Bolivia’s deepening crisis
¡Cochabamba! Water War in Bolivia, looks at political developments in Bolivia and what lies ahead., coauthor with Oscar Olivera of
THE LAST year has been a time of dramatically increased social polarization in Bolivia, setting the stage for decisive confrontations in 2008.
The reform government of President Evo Morales and his Movement Toward Socialism party (MAS) sometimes conceded to and sometimes countered fierce opposition from a separatist and pro-imperialist right-wing movement based primarily, but not exclusively, in the country's wealthier eastern departments.
Land reform, departmental autonomy, indigenous rights and state control of hydrocarbons (oil and natural gas) were the main flashpoints of the conflict.
While not reaching the scope or magnitude of a fully fledged social revolution, Morales' vision for "a new Bolivia" seeks to implement political and cultural reforms that are rightly perceived as challenging the power of Bolivia's ruling class and Western petroleum interests.
As 2007 unfolded, the epicenter of this conflict proved to be Bolivia's constituent assembly.
HOLDING A constituent assembly was one of Morales' central campaign promises in the 2005 presidential election. The call for an assembly originated in the country's Water War of 2000--a struggle against privatization and the role of transnational corporations in Bolivia--but gained force and momentum coming out of the Gas War of 2003.
After Morales' election, wrangling over the composition of the constituent assembly quickly confirmed the right's strategy of blocking change by attacking and grinding down each and every MAS initiative.
It also revealed Morales' distance from more radically democratic groups among Bolivia's left, since they had called for a constituent assembly without political parties, which would have been comprised by delegates from the social movements, unions, neighborhood associations and other civil society groups.

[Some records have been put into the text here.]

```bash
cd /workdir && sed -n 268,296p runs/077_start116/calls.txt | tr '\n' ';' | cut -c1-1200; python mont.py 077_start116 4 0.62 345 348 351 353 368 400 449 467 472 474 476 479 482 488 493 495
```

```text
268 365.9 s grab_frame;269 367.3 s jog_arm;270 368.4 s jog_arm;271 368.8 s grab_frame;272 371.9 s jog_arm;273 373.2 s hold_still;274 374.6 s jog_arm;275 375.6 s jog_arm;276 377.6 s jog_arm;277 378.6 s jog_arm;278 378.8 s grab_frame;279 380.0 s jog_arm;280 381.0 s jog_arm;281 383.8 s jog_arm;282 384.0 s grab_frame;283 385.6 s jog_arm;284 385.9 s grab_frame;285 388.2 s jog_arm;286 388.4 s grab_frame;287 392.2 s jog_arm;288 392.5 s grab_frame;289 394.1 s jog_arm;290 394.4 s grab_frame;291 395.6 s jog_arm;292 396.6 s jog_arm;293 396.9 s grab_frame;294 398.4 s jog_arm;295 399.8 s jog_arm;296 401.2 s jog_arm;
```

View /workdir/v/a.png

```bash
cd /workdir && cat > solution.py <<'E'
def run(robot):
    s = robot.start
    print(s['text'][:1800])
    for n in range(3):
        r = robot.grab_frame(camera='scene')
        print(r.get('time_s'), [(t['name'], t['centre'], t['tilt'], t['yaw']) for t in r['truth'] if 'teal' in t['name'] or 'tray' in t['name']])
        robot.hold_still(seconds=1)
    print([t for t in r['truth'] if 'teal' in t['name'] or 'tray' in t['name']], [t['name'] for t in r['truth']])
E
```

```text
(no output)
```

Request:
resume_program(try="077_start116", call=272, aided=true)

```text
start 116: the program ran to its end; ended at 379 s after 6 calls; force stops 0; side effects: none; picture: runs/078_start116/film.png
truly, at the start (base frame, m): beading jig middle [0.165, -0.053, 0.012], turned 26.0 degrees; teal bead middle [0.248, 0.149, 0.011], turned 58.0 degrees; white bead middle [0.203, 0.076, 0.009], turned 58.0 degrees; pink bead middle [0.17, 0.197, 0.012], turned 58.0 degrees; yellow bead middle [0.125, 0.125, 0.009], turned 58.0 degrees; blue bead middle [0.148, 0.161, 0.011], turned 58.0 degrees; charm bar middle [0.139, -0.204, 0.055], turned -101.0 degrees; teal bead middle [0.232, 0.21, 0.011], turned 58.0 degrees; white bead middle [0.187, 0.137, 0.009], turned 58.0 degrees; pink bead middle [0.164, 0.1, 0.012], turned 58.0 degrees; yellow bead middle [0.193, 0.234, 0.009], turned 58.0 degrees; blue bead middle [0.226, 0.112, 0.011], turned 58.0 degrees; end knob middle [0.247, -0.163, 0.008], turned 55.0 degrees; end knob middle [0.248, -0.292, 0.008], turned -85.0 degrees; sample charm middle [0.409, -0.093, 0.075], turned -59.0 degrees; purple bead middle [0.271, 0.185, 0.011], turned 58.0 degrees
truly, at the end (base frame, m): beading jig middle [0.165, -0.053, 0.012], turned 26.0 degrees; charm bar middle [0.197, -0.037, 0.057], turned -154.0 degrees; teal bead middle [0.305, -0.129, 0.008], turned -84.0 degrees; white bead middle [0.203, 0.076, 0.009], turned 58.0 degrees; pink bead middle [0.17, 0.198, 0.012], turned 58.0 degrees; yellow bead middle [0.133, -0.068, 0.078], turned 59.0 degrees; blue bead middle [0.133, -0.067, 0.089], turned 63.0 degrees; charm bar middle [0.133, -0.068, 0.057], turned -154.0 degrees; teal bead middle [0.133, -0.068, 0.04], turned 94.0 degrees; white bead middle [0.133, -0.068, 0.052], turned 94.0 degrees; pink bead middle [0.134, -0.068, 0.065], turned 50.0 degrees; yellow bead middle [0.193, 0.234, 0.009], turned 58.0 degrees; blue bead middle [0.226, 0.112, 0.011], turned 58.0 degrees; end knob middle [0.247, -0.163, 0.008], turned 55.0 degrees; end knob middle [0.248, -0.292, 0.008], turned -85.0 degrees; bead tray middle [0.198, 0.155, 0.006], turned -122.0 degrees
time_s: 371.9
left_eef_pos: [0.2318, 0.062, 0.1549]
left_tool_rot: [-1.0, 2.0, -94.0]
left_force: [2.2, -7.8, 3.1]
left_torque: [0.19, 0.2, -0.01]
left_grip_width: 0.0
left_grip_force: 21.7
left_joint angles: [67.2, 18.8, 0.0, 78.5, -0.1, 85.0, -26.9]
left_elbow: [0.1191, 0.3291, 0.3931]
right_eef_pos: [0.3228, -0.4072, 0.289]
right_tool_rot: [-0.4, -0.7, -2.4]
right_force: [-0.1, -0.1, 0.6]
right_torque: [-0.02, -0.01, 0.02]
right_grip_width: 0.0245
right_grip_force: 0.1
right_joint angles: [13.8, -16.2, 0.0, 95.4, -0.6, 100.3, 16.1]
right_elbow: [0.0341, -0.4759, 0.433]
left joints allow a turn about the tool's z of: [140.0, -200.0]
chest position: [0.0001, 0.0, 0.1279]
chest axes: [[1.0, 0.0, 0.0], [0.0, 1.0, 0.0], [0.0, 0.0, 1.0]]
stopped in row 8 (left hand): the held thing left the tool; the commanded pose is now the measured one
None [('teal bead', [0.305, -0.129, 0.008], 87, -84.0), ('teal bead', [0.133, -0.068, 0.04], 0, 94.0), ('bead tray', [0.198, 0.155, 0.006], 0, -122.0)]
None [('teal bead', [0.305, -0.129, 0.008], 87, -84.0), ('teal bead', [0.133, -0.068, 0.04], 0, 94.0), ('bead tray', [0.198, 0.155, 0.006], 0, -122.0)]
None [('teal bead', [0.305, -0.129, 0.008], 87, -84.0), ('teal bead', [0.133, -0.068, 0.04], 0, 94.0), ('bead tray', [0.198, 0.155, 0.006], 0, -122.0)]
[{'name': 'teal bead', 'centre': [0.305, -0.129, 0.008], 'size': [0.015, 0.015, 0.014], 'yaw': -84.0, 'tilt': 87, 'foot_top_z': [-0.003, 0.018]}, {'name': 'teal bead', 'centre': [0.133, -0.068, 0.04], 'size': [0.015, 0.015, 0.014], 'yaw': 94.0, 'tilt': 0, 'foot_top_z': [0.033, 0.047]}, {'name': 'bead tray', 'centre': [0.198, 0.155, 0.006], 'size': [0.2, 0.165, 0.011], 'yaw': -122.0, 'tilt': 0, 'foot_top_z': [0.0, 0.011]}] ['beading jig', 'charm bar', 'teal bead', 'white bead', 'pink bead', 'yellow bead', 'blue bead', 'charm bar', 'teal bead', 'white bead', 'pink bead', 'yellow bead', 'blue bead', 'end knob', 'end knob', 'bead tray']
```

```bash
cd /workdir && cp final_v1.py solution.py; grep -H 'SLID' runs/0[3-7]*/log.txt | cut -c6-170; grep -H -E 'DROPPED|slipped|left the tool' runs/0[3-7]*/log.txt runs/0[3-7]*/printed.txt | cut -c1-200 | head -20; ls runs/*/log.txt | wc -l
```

As it was, Morales chose on this occasion to concede to the right rather than fight. Instead of trying to maintain the principle of majority rule in the assembly during the drafting of the new constitution, the MAS capitulated to the right's demand for a two-thirds vote on key articles and a delegate-election formula that insured no single political party could gain a two-thirds majority.
As a recent Democracy Center analysis explained, "The sum of these rules meant that the Assembly would be dominated by political parties and difficult negotiations between the government and the opposition.
"For opponents of MAS, this gave them a powerful political tool to block the political change promised by MAS. For the original backers of the Assembly idea, it meant the transformation of their dream into something that looked more and more like the kind of political system that they had hoped the Assembly would bring to an end."
The delegate election was finally held in July 2006, and the assembly convened in August, with an anticipated completion date of August 2007. In the event, the assembly continued into last December, beset by political maneuvering, boycotts and violence from the right.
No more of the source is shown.